Shoes off, socked feet pulled up on to the sofa and blond hair tied back into a loose bun, the easy-going 31-year-old seems very much at home when we meet on the top floor of the group’s 76 Dean Street property to discuss Soho Home, the new foray into the homewares market, a selection of which is now available on MR PORTER.
“Naturally, this is quite different to what you’d expect from Barcelona,” he says, gesturing towards his oak-panelled surroundings. “And we have something different again in mind for Amsterdam, which will be housed in a beautiful old art nouveau bank. That’s both the challenge and the beauty of it: we’re never working from a blank canvas.”
These nuances in house style are built into the Soho Home brand, which is currently split into five ranges – Chicago, Farmhouse, Babington, High Road and New York – with each range comprising pieces that you’ll find in the corresponding house. By browsing the Chicago range, for instance, you’ll see the same velvet and mohair sofas and hand-decorated china that give richness and character to the industrial, warehousey feel of Soho House Chicago. In the Farmhouse range are the same cashmere throws that you’ll find dotted around the fire pit in deepest rural Oxfordshire. And as new houses open, new Soho Home ranges will become available to the public.

“The idea for Soho Home actually came about quite organically,” says Mr Waterworth. “Every time we’d open a new house, people would ask us – or, more specifically, Nick – where he got this piece or that, where he sourced the antiques, or where the glassware was made. We were never able to give them an answer, as all of our pieces are custom-made. But it just made sense to offer it to everyone: we were already doing the product development, and we had good suppliers. All we needed to do was to scale it up.”
One of the benefits of the group’s meandering route to the retail market is that every product has already been tried and tested to destruction. The sofas have been sat on thousands of times; the tableware has been endlessly knocked about and washed and dried and polished. “Soho House venues get such a battering,” says Mr Waterworth. “If a product can survive here, it can survive anywhere.”
Another – no less rigorous – form of quality control exists in the form of Mr Nick Jones himself, who personally oversees and signs off on every product. “He has an incredible eye for design,” says Mr Waterworth, who still remembers handing over the keys to Soho Beach House Miami, his first project for the brand, back in 2010 when he was working for interior designer Mr Martin Brudnizki. “I remember the day Nick arrived to sign off on the project. He walked through the whole building in silence. I don’t think I’ve ever felt more nervous in my life,” he laughs. “He’s an incredibly gifted guy – the reason I joined Soho House.”

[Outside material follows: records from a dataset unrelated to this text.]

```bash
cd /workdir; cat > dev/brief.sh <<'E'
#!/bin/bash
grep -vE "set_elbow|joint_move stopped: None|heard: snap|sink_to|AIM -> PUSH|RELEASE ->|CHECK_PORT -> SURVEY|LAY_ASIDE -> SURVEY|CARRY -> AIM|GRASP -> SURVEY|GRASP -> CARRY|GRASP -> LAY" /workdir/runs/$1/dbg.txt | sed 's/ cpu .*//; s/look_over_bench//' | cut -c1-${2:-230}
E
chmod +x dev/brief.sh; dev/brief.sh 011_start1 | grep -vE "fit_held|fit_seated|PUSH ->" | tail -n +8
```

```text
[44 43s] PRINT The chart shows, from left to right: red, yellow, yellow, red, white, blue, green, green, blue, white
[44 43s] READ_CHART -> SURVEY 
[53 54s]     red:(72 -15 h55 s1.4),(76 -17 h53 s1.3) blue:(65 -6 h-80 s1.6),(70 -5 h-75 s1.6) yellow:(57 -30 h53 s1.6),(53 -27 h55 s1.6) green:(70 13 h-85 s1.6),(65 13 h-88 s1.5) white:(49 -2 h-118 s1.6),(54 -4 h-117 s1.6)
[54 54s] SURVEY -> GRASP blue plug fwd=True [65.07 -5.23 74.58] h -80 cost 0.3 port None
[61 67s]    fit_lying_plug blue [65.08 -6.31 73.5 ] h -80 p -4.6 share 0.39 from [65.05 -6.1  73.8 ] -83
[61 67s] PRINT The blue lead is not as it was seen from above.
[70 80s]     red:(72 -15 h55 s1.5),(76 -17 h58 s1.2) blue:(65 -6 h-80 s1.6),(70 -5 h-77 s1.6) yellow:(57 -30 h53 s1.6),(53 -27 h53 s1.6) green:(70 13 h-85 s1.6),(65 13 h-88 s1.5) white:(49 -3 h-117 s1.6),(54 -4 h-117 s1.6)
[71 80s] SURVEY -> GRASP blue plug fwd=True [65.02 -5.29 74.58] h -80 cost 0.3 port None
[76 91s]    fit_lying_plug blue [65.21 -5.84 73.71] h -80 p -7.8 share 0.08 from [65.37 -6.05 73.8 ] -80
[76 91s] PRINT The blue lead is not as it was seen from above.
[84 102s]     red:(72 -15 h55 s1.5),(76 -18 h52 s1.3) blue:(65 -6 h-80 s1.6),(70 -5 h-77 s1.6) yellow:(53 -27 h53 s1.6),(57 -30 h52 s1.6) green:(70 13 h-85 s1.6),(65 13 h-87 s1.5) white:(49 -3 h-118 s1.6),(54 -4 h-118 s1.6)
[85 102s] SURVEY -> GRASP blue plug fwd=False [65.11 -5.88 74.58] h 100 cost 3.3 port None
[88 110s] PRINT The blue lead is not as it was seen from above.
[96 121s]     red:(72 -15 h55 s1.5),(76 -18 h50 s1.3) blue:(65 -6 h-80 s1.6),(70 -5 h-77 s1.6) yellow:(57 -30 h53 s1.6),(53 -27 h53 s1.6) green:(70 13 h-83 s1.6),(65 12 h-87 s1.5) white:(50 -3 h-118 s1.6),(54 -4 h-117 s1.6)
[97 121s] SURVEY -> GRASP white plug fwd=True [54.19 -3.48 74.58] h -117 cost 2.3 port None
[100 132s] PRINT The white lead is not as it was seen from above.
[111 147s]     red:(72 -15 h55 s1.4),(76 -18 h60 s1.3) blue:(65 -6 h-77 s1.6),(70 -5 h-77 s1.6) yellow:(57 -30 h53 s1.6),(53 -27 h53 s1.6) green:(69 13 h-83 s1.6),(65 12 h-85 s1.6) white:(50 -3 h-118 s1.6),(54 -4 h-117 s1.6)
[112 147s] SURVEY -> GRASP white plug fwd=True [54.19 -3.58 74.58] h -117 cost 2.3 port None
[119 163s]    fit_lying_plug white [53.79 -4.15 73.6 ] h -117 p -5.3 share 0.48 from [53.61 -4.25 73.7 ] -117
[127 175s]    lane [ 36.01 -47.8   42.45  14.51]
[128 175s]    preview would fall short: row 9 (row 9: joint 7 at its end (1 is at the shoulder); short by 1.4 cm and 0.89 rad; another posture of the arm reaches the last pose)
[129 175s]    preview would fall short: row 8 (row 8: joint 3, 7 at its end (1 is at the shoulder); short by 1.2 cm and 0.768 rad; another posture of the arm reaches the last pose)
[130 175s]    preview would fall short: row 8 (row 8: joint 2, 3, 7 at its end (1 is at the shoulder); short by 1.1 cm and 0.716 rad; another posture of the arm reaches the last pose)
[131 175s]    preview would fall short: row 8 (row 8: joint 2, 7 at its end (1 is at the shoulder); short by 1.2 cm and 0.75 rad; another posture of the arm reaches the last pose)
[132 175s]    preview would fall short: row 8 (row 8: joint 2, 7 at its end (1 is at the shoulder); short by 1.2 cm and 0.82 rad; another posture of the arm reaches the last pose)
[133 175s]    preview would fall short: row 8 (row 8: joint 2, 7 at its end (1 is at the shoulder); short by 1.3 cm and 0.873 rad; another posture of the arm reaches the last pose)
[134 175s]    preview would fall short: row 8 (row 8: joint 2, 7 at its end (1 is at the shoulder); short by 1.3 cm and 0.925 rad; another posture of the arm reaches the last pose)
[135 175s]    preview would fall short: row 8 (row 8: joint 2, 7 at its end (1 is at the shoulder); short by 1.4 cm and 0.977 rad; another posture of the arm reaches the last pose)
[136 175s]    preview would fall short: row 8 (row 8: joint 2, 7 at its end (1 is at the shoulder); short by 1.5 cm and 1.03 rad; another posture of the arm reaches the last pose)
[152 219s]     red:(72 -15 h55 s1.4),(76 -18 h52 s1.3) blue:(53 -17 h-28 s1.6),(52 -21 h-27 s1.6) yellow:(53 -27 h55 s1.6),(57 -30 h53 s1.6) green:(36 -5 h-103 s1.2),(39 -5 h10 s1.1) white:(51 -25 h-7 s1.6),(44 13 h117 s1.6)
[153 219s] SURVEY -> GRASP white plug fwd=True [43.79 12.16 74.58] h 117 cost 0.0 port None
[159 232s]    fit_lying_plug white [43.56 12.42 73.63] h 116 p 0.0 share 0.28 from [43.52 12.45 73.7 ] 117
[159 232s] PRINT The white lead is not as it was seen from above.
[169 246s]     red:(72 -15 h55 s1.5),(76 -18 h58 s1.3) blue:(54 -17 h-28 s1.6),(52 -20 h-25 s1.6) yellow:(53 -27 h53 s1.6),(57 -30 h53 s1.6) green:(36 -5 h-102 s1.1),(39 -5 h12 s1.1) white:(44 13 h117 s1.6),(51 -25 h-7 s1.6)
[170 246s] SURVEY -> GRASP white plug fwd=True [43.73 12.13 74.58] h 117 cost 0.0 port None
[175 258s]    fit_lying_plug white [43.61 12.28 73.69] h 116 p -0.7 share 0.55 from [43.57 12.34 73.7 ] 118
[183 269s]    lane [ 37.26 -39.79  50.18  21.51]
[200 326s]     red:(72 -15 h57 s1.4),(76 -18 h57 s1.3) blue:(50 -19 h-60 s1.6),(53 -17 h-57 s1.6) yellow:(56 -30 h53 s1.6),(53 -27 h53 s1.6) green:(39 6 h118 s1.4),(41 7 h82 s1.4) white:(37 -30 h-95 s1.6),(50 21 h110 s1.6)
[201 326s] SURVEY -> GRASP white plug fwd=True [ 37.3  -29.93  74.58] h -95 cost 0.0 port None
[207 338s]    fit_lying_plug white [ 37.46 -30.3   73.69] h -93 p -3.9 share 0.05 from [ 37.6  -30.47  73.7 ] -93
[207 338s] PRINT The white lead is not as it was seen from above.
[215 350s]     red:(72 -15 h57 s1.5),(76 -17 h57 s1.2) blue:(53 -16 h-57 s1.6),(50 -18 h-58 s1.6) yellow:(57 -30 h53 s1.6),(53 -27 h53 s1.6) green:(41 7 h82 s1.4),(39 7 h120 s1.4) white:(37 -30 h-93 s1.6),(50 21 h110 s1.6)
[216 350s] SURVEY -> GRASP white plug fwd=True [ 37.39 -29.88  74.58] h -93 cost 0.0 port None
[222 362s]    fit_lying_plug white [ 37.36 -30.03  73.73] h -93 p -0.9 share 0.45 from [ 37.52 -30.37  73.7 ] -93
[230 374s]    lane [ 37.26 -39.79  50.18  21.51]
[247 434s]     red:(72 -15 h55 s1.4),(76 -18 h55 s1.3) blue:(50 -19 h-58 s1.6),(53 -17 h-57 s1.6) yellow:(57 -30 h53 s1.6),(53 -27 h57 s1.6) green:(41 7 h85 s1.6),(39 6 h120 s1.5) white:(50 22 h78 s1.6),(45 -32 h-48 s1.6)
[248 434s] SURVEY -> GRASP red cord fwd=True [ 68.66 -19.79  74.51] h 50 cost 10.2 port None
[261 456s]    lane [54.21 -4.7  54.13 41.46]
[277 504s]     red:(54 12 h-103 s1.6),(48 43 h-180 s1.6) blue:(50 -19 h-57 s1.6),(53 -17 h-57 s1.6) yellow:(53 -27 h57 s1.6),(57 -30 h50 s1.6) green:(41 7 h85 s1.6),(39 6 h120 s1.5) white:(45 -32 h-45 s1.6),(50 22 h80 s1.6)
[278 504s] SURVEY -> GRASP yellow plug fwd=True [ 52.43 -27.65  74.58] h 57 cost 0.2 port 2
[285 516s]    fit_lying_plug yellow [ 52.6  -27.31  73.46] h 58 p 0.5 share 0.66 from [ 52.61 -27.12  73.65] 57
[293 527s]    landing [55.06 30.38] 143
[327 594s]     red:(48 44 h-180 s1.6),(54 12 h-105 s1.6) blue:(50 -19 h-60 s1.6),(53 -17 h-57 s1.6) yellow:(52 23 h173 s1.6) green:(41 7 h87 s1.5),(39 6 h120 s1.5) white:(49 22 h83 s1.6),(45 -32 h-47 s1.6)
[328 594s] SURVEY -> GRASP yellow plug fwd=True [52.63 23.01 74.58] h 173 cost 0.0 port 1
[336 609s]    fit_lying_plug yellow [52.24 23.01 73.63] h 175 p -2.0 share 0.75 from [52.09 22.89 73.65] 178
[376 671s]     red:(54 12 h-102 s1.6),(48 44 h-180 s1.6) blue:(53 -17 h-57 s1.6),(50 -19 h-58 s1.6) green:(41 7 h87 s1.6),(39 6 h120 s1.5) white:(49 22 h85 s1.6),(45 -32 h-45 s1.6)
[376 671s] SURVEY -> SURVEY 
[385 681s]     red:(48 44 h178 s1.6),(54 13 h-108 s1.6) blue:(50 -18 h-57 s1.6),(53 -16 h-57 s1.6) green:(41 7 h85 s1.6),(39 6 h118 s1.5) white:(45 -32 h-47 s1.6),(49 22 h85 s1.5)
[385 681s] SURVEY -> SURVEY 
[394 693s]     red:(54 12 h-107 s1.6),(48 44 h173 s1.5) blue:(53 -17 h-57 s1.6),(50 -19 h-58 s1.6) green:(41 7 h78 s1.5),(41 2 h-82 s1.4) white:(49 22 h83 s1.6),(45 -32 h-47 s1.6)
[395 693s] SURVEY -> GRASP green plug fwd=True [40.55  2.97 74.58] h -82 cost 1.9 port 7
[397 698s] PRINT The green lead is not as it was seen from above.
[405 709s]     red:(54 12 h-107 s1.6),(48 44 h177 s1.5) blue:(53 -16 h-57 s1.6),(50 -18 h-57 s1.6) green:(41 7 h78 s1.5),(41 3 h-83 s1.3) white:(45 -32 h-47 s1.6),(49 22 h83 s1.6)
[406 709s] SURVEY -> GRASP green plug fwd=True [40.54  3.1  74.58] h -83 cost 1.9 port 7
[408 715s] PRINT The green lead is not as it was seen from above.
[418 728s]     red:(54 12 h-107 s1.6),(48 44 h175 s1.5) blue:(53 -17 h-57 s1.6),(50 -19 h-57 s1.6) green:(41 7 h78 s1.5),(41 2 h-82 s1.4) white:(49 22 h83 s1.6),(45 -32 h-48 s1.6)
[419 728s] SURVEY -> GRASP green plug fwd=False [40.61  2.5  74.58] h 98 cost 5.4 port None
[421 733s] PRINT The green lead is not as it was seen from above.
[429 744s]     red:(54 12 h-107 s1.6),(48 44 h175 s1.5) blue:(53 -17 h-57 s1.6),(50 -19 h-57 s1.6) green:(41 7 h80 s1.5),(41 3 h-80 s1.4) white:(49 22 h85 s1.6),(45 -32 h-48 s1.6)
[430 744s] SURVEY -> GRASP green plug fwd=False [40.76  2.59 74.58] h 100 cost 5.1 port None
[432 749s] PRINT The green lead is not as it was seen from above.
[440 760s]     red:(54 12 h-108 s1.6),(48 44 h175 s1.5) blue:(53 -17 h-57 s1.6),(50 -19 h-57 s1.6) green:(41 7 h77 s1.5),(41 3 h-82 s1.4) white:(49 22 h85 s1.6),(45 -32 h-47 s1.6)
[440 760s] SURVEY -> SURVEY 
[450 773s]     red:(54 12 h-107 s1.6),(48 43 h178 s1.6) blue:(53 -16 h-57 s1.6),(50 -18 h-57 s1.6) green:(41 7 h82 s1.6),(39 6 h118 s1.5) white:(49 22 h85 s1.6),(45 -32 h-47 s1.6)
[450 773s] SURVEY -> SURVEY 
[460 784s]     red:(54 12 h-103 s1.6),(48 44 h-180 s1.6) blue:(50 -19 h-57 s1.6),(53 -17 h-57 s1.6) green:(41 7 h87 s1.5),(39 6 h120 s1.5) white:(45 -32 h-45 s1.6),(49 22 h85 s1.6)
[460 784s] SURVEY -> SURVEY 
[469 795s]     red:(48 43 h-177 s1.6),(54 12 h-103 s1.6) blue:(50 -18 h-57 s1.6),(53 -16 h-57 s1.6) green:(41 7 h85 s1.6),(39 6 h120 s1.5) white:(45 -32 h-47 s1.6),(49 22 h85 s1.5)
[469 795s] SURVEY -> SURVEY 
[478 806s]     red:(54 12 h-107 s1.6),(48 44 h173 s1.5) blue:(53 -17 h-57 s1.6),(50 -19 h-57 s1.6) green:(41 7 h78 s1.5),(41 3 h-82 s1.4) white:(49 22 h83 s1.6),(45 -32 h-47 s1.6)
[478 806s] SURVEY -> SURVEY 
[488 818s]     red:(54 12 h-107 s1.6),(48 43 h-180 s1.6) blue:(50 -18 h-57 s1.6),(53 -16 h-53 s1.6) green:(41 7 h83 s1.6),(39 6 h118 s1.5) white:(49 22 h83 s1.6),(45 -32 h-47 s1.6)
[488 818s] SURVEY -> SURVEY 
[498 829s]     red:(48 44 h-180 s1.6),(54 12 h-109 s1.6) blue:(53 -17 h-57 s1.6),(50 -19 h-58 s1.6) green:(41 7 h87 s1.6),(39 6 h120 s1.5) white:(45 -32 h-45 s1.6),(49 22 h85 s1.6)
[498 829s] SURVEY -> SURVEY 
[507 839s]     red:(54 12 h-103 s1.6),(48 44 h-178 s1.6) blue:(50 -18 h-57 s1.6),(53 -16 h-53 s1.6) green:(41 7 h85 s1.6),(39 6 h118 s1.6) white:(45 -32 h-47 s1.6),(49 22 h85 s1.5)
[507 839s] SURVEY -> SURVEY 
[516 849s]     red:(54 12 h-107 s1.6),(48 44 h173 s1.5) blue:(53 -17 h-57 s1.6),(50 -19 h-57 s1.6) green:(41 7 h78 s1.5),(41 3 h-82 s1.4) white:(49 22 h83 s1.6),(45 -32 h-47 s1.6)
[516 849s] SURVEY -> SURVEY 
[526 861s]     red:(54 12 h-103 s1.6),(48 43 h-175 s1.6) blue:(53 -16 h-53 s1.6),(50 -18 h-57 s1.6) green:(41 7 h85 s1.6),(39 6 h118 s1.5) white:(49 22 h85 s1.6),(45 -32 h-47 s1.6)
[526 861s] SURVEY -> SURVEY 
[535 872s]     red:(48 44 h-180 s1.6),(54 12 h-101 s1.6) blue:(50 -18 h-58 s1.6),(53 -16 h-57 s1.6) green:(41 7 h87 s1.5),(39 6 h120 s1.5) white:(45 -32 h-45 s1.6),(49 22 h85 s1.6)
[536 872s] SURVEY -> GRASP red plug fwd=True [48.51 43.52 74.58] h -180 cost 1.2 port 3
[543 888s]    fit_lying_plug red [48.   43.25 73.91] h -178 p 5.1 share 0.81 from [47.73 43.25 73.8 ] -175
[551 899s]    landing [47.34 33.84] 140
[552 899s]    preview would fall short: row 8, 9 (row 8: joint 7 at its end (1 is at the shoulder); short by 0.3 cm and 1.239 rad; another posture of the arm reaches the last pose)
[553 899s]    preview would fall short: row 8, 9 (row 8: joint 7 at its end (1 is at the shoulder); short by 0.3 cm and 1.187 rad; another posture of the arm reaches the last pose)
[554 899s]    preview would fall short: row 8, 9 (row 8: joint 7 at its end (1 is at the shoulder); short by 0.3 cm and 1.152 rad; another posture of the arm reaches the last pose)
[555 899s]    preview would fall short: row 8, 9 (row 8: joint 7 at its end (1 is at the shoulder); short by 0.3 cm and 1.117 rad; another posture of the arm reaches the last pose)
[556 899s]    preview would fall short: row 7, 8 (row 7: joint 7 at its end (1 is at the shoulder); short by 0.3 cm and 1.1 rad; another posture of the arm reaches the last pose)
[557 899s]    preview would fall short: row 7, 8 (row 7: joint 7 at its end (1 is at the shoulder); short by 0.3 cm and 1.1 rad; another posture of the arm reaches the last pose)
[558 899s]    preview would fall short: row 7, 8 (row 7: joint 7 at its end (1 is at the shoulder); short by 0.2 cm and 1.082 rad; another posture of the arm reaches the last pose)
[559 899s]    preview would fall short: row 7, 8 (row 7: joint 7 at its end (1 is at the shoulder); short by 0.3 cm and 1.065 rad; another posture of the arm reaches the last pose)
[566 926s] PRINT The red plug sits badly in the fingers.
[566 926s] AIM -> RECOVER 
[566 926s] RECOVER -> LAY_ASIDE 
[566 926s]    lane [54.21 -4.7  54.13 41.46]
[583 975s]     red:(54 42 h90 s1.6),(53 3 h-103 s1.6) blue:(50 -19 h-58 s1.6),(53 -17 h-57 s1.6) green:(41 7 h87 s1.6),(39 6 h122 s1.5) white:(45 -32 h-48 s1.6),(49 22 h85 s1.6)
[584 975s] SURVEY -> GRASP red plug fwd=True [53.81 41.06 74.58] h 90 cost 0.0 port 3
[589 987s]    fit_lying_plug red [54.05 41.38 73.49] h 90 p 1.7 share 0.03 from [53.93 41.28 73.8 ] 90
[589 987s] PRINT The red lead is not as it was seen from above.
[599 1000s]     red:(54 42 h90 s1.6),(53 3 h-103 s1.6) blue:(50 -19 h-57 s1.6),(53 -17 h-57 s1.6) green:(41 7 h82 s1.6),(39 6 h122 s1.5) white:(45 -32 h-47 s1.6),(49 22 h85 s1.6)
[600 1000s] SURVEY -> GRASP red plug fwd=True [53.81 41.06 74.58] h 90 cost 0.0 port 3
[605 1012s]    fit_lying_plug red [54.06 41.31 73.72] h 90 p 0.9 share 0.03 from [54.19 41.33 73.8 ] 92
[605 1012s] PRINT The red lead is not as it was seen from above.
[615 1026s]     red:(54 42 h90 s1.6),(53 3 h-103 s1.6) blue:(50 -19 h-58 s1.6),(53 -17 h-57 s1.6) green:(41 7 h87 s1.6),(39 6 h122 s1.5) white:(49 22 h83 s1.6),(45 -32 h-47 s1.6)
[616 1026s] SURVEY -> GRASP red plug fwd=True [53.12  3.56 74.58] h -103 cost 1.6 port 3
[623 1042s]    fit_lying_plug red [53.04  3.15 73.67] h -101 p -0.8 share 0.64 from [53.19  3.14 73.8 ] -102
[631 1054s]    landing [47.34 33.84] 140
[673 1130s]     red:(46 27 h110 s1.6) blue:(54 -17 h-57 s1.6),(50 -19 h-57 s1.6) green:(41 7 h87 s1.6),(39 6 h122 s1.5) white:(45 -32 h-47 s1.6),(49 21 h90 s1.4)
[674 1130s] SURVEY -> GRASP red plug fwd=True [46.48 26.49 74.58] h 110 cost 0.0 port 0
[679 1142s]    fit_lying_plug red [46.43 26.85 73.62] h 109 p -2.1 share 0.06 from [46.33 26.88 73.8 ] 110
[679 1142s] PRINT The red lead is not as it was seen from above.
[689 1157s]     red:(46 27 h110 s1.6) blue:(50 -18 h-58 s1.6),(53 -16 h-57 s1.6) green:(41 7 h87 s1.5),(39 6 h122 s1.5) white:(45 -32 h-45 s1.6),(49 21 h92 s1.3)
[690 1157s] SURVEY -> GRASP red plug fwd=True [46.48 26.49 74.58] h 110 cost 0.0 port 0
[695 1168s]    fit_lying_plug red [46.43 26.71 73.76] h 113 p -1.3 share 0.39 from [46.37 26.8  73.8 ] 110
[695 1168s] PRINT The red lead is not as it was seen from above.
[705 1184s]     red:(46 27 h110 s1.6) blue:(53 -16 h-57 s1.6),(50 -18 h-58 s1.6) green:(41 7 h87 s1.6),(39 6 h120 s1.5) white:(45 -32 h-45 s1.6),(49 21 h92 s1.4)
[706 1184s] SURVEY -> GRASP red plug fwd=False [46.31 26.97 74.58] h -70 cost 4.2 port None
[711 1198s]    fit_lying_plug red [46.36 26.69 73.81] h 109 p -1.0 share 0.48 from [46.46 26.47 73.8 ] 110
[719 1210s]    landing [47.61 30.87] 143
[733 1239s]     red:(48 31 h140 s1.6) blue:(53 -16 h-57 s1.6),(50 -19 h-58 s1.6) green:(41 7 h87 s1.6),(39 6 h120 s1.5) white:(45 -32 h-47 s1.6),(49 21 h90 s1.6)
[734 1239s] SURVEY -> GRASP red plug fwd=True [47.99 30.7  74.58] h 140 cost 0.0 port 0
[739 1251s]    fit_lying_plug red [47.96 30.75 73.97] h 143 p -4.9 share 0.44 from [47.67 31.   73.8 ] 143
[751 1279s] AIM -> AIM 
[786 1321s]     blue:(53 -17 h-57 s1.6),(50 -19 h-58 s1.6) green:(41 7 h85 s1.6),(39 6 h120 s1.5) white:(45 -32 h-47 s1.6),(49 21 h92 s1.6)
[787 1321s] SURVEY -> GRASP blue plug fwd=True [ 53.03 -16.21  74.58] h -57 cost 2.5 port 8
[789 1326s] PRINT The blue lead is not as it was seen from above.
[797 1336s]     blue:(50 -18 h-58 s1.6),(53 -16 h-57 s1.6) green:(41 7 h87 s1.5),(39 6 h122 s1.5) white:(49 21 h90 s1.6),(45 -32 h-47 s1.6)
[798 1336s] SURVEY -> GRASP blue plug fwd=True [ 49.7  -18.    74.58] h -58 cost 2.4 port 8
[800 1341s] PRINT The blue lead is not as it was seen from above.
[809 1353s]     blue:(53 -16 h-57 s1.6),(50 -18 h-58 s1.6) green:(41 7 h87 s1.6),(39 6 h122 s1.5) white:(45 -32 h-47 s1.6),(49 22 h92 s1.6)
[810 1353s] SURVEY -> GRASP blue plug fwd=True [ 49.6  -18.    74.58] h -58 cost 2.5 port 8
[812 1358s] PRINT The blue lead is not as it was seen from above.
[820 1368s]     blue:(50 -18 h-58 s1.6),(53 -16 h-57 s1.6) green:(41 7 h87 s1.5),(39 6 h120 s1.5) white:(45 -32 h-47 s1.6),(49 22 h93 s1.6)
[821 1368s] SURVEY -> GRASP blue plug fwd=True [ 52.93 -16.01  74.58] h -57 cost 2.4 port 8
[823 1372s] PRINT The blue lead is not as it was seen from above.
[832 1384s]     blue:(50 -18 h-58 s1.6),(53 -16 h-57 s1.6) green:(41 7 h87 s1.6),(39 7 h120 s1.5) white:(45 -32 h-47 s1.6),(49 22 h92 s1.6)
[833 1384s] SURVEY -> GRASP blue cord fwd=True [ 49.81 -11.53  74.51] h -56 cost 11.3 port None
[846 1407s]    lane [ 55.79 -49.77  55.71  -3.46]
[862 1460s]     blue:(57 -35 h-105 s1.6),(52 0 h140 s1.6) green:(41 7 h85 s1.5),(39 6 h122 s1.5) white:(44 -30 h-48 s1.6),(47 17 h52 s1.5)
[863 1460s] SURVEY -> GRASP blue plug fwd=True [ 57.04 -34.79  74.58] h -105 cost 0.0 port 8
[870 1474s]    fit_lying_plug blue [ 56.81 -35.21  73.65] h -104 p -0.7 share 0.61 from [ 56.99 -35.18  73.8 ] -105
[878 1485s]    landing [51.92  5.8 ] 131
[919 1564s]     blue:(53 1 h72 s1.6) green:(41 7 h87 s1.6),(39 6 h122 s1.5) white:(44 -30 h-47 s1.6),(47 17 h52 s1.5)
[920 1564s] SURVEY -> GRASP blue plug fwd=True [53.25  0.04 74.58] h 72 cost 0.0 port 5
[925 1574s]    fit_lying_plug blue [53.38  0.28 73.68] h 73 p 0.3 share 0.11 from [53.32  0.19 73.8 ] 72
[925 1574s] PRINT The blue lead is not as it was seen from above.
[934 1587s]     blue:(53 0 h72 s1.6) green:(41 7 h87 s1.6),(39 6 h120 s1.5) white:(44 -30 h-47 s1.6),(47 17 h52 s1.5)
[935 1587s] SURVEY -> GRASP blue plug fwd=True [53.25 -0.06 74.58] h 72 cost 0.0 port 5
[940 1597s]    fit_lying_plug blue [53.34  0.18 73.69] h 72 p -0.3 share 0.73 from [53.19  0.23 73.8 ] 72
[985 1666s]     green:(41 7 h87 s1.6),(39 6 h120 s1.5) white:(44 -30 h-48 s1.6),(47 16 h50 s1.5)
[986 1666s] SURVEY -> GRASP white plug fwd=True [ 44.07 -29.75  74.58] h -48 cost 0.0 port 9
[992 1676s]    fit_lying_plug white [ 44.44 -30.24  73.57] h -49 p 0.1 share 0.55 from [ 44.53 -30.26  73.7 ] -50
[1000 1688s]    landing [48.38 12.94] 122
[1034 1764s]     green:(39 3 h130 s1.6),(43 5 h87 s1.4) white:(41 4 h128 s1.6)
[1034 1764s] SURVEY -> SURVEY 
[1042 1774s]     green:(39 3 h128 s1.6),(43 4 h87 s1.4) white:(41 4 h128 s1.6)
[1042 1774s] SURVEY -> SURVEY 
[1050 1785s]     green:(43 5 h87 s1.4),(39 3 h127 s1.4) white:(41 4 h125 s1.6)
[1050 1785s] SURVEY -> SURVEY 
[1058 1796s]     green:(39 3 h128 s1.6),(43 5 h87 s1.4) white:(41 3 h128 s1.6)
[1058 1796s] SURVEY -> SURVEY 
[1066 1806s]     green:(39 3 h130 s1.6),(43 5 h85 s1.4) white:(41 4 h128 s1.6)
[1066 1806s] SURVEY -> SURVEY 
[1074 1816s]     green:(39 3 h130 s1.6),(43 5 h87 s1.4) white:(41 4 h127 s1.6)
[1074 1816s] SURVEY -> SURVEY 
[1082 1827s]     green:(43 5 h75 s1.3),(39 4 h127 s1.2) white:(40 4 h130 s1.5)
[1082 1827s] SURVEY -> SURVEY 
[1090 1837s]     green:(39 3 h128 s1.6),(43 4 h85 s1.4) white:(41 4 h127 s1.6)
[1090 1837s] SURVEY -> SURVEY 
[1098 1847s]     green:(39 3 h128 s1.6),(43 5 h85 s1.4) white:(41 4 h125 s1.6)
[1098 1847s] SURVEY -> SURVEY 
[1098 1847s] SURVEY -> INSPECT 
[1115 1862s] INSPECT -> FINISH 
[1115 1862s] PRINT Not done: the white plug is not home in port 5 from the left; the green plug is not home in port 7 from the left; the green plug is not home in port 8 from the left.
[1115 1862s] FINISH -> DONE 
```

The question remains, however, how this expansion into the public market will affect the Soho House brand, which was built with an aura of exclusivity. “There may be a perception of exclusivity around the brand itself, but so many of our products have been out in the public realm for some time already,” says Mr Waterworth – and he’s right. The glassware has been in use at Cecconi’s (a Mayfair restaurant owned by Soho House & Co) for years. You can find the light fittings in Dean Street Townhouse. The bathroom fittings adorn the walls in the group’s Dirty Burger, Pizza East and Chicken Shop restaurants.
What Soho House and Mr Jones might very well have pulled off with the creation of Soho Home, then, is the holy grail of brand expansions: one that opens up an exclusive brand to the masses without making it appear any less exclusive. Non-members have the chance to buy into the Soho House lifestyle, while members – who still breathe the rarified air of their local Soho House club – can take the house home, too. It helps, of course, that the products are desirable in and of themselves. Now there’s no excuse not to join the club.